Sensor	Sensitivity (mV/V/psi)	Pressure Nonlinearity (% FSS)	Accuracy (% FSS)	Full Range Pressure (kPa)
Proposed sensor	30.9	0.21	0.30	6.894
Sensor in [38]	10.1	0.19	0.24	10
Sensor in [39]	12.1	0.05	0.68	10
Sensor in [23]	25.4	0.36	-	5
Sensor in [40]	32.1	0.25	0.34	5

. Compared with the four other reported sensors, the sensitivity of the proposed sensor is the second largest, which is more than three times larger than that reported in [38]. At the same time, the pressure nonlinearity for the sensor is intermediate among the five types of sensors, unlike [39] where the small pressure nonlinearity is obtained but its sensitivity is too low. Thus, it can be concluded that the proposed sensor achieves a high sensitivity and a low pressure nonlinearity error when compared with the reported sensors. The proposed sensor not only achieves a good performance by nonlinear optimization of the structure, but also obtains a good output characteristic at high temperature using SOI as the substrate.

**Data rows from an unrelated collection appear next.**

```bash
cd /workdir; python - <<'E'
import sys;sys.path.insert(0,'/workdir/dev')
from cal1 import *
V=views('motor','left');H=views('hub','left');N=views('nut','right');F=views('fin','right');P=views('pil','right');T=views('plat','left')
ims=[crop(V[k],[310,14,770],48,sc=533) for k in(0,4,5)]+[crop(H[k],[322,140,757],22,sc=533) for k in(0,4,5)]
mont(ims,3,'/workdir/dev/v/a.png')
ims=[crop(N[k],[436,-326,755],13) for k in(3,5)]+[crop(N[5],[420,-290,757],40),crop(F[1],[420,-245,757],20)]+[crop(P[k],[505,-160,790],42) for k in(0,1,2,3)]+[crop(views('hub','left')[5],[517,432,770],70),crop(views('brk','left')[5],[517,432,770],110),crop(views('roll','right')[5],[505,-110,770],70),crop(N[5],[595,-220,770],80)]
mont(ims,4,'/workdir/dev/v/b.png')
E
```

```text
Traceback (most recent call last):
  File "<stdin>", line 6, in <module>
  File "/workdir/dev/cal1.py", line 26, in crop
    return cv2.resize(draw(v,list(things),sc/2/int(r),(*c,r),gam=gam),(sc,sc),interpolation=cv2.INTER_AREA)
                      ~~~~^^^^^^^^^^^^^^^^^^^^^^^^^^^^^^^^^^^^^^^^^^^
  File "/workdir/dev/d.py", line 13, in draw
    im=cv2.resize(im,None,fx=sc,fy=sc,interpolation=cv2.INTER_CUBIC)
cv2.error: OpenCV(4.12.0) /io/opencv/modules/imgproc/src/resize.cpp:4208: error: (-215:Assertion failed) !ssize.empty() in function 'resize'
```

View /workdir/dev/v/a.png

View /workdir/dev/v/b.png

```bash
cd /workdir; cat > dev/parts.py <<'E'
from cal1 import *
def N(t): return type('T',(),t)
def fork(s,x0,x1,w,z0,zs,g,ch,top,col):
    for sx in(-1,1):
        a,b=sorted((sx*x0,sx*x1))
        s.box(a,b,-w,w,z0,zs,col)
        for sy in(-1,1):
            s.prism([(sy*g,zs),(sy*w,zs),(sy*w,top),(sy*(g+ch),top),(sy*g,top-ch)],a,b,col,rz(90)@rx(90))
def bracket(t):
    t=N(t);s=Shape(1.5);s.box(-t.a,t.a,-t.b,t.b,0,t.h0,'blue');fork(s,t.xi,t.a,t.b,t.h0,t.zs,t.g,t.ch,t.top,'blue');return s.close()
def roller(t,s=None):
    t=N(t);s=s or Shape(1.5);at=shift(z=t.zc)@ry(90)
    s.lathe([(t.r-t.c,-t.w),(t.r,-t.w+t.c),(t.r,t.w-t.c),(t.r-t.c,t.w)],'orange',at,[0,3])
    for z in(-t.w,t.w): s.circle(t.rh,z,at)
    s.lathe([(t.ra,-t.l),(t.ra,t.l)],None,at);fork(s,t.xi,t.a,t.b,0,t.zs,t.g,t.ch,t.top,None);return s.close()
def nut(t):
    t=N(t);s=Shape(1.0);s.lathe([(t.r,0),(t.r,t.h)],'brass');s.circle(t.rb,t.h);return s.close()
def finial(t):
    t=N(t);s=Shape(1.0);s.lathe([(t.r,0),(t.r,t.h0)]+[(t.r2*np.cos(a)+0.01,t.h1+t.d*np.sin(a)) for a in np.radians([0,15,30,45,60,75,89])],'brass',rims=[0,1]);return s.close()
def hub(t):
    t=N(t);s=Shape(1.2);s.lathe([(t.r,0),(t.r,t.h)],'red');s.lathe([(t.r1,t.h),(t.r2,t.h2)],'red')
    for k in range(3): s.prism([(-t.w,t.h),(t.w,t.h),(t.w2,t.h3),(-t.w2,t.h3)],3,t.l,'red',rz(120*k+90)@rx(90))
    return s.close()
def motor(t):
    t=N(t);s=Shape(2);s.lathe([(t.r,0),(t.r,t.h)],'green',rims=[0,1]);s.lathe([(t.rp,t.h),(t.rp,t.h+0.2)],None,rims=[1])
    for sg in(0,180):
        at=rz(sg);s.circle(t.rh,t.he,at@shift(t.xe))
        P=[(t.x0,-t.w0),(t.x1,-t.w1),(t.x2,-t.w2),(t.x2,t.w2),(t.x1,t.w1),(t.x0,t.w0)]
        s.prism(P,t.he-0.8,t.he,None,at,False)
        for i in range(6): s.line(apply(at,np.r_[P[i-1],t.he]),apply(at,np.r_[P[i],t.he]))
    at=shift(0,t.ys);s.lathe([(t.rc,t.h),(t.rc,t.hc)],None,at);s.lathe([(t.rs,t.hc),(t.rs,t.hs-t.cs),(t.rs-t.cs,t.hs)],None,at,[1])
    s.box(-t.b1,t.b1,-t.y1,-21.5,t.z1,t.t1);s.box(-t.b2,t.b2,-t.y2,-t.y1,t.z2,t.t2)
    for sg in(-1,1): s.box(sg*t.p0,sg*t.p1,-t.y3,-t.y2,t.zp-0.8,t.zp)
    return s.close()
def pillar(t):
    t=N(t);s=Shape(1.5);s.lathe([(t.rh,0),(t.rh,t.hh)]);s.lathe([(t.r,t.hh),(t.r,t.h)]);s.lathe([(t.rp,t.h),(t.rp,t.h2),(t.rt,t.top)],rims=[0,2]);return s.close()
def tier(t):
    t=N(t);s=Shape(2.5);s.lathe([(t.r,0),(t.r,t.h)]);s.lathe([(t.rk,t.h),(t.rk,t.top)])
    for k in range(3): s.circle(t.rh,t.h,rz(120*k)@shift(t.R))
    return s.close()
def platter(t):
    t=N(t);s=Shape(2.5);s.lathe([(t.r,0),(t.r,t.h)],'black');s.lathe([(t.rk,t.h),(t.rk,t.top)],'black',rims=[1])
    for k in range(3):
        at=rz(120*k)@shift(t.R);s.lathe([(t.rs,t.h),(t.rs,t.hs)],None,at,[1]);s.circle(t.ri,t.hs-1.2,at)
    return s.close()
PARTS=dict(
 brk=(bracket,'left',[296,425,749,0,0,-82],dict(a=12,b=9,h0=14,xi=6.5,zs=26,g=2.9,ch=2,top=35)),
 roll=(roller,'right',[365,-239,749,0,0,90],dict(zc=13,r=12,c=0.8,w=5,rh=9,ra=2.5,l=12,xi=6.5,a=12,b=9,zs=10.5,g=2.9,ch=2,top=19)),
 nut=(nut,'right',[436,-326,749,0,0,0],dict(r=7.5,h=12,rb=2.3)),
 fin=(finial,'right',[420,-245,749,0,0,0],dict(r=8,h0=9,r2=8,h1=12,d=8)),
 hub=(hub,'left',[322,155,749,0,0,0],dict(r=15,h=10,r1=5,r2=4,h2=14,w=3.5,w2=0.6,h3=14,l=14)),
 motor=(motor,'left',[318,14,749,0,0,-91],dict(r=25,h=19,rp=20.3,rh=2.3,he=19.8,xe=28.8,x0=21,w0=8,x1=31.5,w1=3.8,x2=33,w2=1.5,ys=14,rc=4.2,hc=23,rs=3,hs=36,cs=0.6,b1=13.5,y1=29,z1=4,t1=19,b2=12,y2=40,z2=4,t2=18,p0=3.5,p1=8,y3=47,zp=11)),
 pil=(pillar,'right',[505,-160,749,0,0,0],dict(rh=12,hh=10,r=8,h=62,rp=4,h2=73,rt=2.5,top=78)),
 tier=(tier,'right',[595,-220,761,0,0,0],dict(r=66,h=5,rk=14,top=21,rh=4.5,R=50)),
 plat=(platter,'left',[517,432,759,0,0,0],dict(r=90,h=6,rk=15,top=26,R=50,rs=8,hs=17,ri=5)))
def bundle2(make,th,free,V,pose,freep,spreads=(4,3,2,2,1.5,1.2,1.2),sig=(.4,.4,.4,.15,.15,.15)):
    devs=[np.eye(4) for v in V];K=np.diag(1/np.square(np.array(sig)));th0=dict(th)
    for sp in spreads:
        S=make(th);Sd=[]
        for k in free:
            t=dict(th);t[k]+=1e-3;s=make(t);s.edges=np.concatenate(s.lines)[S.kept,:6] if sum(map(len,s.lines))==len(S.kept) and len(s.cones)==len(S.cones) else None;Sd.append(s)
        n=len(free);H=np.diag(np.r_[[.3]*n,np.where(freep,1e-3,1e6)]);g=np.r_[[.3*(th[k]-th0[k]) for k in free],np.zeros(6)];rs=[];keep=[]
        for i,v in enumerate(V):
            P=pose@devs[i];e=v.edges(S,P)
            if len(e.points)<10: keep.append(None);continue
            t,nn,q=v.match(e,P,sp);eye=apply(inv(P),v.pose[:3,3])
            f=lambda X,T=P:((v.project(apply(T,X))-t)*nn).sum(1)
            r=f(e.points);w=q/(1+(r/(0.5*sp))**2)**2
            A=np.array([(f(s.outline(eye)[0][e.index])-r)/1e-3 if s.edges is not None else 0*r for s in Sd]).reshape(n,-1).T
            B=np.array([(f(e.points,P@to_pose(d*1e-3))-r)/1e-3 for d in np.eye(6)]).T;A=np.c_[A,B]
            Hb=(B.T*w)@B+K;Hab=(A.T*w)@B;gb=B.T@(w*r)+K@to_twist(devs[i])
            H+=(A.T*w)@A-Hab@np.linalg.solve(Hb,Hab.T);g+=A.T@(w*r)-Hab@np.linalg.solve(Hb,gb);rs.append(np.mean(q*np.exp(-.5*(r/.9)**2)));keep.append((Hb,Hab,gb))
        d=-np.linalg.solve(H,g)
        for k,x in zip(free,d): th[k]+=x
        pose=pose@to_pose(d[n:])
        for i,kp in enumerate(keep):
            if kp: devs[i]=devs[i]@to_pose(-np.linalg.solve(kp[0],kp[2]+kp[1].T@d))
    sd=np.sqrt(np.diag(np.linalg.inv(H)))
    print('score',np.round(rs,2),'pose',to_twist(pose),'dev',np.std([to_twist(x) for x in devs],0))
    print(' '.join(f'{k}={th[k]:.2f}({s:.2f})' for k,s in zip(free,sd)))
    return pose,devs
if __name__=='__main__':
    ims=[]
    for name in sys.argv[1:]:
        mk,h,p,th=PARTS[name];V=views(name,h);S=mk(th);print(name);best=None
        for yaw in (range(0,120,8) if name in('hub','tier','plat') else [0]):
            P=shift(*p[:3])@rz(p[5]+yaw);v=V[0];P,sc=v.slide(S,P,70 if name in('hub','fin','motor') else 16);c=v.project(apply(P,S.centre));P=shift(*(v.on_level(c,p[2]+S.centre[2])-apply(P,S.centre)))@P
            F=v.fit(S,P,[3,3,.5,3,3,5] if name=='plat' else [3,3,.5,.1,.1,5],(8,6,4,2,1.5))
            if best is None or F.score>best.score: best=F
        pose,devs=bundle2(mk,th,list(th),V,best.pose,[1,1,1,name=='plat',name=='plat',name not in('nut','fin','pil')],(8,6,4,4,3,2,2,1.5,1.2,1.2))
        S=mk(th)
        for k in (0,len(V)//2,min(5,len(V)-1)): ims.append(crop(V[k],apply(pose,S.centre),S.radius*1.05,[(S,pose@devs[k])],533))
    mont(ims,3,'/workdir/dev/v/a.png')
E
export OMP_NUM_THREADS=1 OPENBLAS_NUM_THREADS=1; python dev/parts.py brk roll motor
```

In other words, the sensor in this work is the only candidate that can work in high temperature, when compared to the four other reported devices.

Based on the measurement at different temperatures, the temperature characteristic for the proposed sensor is illustrated. The sensitivity is 21.2 mV/V/psi, the nonlinearity is 0.25% FSS, the repeatability is 0.19% FSS, the hysteresis is 0.13% FSS, and so the accuracy is up to 0.34% FSS. Obviously, the sensor also satisfies the linearity at high temperature. As the temperature is rising, the characteristic has some degradation, but, overall, the change in accuracy is not obvious. The sensor maintains fine characteristic at high temperature. The contrast in accuracy between the proposed sensor and several previously reported sensors is displayed in

Table 5. Comparison in accuracy with other pressure sensors at high temperature.

Sensor	Pressure Nonlinearity (% FSS)	Repeatability (% FSS)	Hysteresis (% FSS)	Accuracy (% FSS)	Temperature (°C)
Proposed sensor	0.25	0.19	0.14	0.34	150
Sensor in [41,42]	0.33	0.22	0.13	0.72	60
Sensor in [43]	0.26	0.11	0.11	0.3	200
Sensor in [6]	0.3	0.16	0.14	0.48	200

. Compared with the other reported sensors, the proposed sensor achieves the best linearity. Moreover, the accuracy for the sensor is intermediate among the four sensors. Therefore, it can be concluded that the proposed sensor achieves a high accuracy at high temperature when it is compared with several reported sensors.

5. Conclusions

In this study, a novel structural piezoresistive pressure sensor was developed by introducing a rood beam into a four-grooved membrane. The proposed structure provided a solution for enhancing sensitivity and linearity simultaneously. To testify the feasibility of the scheme, the proposed model was simulated, optimized, fabricated and measured. Test results illustrated the effectiveness of incorporating grooves and a rood beam to improve accuracy and alleviate the trade-off between sensitivity and linearity. Besides, the fabricated pressure sensor exhibited high linearity and accuracy at high temperature. Thus, in terms of micro size, accuracy and high temperature characteristic, the proposed structure was a good candidate for measuring low pressure in the range of 0–1 psi under 150 °C.